Eskom CEO Jan Oberholzer says the root cause of the current crisis in the generating utility unit is a lack of both system capacity and funding.

Speaking Wednesday at a briefing on the state of the system and forecasts, he noted that the seeds of this emergency were sown in the first decade of this millennium, and the results have been visible since 2012.

Using the German Energy Association’s VGB Energy benchmarks, which show comparable coal fleet performance around the world, Oberholzer explained how this has led to recent exceptionally poor coal fleet performance.


First, there is the well-known delay with the commissioning of new facilities

The 1998 White Paper stated that an investment decision to build new power plants was needed no later than 1999. Eventually, the decision was made in 2007, and this delay was exacerbated by delays with the commissioning of both Medupi and Kusile.

Completion of the first two Medupi units was expected in 2012. Six plant units eventually went into commercial operation in July 2021 (the following month unit 4 exploded as a result of an accident).

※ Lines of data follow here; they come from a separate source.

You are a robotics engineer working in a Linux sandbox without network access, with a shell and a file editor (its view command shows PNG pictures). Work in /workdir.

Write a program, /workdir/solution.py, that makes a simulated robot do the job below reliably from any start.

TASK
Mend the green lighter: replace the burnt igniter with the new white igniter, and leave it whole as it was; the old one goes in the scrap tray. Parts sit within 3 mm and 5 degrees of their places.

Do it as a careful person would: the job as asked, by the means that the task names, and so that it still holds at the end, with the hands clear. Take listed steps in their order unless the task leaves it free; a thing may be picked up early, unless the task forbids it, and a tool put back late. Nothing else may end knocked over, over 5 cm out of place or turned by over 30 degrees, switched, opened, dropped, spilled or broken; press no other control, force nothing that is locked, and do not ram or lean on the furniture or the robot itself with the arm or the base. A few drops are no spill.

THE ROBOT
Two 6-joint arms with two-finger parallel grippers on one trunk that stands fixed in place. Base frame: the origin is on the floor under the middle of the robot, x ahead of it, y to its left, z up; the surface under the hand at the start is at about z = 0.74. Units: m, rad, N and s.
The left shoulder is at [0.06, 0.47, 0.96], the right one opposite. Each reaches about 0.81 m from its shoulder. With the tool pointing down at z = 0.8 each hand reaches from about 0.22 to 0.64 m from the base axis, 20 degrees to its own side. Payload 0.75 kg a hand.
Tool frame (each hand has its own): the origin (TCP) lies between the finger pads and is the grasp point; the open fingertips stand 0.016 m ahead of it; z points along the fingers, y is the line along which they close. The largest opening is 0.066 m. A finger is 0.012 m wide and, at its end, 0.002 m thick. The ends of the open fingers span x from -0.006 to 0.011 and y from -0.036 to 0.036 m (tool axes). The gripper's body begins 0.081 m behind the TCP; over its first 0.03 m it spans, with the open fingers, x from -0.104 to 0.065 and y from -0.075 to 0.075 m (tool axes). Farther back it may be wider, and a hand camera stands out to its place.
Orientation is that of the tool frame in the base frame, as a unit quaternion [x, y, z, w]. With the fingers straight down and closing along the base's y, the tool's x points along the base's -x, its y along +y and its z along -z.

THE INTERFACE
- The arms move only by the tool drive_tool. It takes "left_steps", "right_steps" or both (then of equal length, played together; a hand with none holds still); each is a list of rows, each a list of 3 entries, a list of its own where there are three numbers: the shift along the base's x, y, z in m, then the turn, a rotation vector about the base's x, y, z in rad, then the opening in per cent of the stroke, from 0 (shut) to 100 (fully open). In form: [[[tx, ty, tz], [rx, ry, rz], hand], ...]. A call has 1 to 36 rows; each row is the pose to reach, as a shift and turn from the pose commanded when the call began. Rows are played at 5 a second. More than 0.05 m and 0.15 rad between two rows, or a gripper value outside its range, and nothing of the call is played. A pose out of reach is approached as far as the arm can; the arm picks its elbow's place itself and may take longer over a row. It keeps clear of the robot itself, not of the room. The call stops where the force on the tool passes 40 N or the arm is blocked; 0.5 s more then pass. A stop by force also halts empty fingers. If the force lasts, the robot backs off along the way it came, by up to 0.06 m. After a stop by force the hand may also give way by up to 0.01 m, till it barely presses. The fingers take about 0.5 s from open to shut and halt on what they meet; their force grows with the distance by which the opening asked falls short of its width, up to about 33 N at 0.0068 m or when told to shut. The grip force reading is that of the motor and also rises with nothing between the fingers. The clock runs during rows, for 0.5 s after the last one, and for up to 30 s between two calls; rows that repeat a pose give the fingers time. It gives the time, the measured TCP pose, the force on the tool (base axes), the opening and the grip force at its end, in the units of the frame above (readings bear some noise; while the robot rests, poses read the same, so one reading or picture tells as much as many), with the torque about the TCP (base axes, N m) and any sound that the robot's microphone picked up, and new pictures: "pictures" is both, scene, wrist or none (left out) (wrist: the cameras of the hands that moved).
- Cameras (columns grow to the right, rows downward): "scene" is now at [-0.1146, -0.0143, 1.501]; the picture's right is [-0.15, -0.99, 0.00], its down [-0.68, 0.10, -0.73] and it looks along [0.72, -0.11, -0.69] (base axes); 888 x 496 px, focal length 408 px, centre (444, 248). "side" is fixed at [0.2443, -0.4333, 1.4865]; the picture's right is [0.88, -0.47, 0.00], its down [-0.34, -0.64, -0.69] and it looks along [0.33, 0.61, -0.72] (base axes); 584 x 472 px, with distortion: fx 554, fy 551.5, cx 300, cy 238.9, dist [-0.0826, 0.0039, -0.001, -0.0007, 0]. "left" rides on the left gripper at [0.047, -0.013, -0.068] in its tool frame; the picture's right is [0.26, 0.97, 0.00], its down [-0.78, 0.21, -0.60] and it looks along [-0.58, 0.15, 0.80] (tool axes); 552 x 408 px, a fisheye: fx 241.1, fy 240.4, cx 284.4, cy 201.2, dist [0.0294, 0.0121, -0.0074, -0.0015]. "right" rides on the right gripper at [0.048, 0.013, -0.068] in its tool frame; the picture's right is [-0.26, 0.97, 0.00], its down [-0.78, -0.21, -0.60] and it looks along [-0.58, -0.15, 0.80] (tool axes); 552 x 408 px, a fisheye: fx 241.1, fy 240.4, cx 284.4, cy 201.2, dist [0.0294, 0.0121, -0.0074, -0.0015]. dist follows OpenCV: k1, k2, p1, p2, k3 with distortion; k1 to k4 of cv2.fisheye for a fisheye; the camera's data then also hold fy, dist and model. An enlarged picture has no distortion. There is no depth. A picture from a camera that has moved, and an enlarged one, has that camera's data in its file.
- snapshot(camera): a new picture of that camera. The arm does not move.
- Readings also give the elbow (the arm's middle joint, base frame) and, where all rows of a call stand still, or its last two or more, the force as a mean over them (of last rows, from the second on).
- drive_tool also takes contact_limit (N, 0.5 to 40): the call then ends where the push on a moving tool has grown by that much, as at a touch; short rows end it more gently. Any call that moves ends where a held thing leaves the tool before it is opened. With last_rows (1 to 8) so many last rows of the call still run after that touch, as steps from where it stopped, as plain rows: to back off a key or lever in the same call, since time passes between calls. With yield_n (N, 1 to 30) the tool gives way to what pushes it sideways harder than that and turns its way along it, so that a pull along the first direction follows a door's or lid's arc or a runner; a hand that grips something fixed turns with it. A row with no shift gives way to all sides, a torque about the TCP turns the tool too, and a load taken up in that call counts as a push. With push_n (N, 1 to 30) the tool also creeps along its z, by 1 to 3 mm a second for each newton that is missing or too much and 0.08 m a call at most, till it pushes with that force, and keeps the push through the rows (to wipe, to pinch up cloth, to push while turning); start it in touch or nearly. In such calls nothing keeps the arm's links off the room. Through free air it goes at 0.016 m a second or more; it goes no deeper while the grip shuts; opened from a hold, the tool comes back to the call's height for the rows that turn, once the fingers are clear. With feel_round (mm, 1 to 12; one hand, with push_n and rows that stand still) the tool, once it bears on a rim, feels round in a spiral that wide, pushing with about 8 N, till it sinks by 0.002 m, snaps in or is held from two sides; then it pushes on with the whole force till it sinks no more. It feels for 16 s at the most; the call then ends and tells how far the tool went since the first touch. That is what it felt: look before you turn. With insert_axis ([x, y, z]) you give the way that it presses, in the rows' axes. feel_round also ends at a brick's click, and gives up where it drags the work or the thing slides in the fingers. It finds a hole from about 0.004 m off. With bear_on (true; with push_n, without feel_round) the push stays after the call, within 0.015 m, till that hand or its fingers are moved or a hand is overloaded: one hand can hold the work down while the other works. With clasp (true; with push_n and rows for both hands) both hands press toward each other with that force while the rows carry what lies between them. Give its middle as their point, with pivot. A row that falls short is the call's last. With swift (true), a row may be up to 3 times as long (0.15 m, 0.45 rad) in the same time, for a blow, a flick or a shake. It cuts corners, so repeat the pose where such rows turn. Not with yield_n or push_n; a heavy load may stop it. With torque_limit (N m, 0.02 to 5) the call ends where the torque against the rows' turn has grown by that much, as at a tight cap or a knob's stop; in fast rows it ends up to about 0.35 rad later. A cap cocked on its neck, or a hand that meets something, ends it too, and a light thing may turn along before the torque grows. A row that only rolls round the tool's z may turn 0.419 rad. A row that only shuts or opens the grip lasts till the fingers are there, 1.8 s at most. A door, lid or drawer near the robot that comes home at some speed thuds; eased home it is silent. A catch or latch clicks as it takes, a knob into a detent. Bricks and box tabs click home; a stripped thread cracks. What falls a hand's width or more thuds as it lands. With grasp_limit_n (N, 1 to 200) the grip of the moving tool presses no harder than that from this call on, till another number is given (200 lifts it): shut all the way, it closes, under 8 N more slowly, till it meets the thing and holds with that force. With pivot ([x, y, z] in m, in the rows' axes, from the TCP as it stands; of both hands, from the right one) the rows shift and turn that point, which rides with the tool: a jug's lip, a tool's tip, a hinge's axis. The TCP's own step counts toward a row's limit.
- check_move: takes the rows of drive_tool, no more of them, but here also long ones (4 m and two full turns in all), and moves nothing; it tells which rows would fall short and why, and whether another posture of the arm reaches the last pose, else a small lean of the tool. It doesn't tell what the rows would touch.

It was originally thought that it would take Kusil six years to complete; later the completion date was postponed to 2021. Eskom now expects full commercial operation no later than May 2024 (although, unofficially, it appears that all three other units are expected to be launched next year).

Oberholzer says the availability of the Eskom plant, or energy availability ratio (EAF), was in line with or better than its counterparts before 2012 (you’ll soon see why).

Source: Eskom

It is important to note that the trend of reducing the EAF or the percentage of available capacity in the world over the past two decades has decreased.

It fell by an average of 90% to 80%. In the case of Eskom, it fell to 60% (its coal fleet reached an EAF of 55.5% in fiscal year 2022 by 31 March).

Over the past two decades, Eskom has carried out less scheduled maintenance than its counterparts, despite an aging fleet of power plants.

World counterparts now ensure that an average of 10% of their fleet is offline for scheduled maintenance. In recent years, Eskom seems to have finally caught up.

The level for the calendar year 2021 was 10.81%. So far this year it has been 12%, although this will decline due to the winter months when service is reduced almost completely.

Source: Eskom

Oberholzer claims that there has not been enough generating capacity since 2002, and in response Eskom has created “virtual power” by running its coal-fired units harder than its counterparts. This has been the case for the last 20 years.

The diagram below shows the energy utilization factor (EUF), which measures “how intensively a unit is running”.

Source: Eskom

The utility says that “since 2003, Eskom medium stations have operated with the same or higher EUF than the better VGB quartile, and since 2012 with the lowest Eskom quartile. [worst performing] stations operated with higher EUF than the best VGB quartile [best performing]“.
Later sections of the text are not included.